Mensalão: Três ministros votam pela condenação de João Paulo Cunha
Ex-presidente da Câmara e ex-diretor do BB são réus por crimes de corrupção
O ministro Luiz Fux aderiu, totalmente, ao voto do ministro-relator, Joaquim Barbosa, na continuação do julgamento da ação penal do mensalão, na sessão do Supremo Tribunal desta segunda-feira, para condenar o deputado João Paulo Cunha (PT-SP), ex-presidente da Câmara dos Deputados, e Henrique Pizzolato, ex-diretor do Banco do Brasil, pelos crimes de corrupção passiva, peculato (duas vezes) e lavagem de dinheiro.

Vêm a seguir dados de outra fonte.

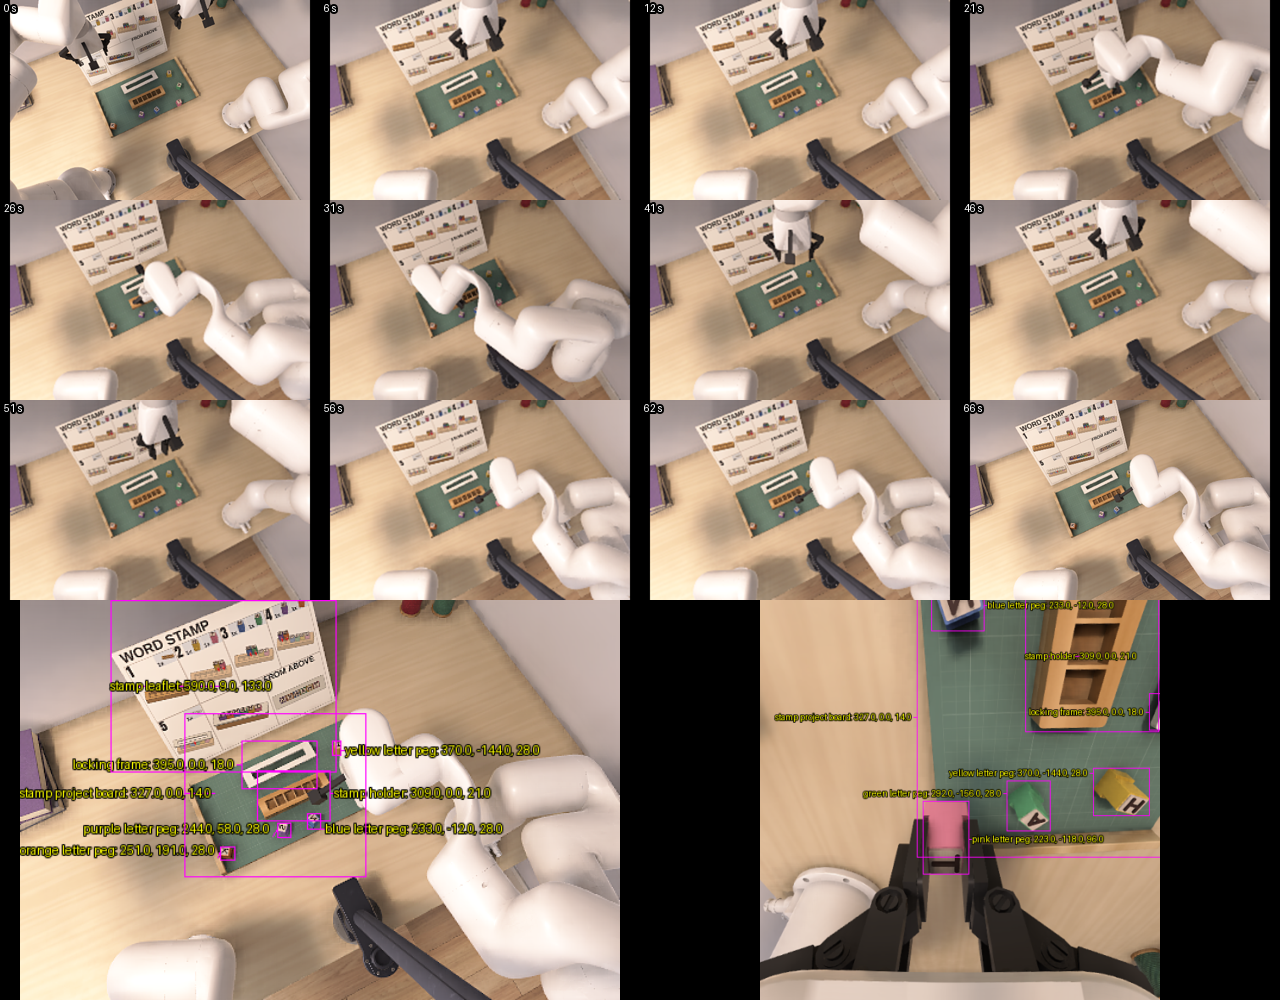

Assim, votou também pela condenação (corrupção ativa e peculato) dos réus Marcos Valério e seus sócios Ramón Hollerbach e Cristiano Paz.
No início da sessão, a ministra Rosa Weber — o primeiro integrante do STF a se pronunciar no mérito da Ação Penal 470, depois do relator e do revisor — tinha acompanhado Joaquim Barbosa na maior parte do seu voto, mas seguiu o ministro-revisor, Ricardo Lewandowski, no segundo caso de peculato que envolvia João Paulo Cunha, Pizzolato e os sócios das agências de publicidade SMP&B e DNA.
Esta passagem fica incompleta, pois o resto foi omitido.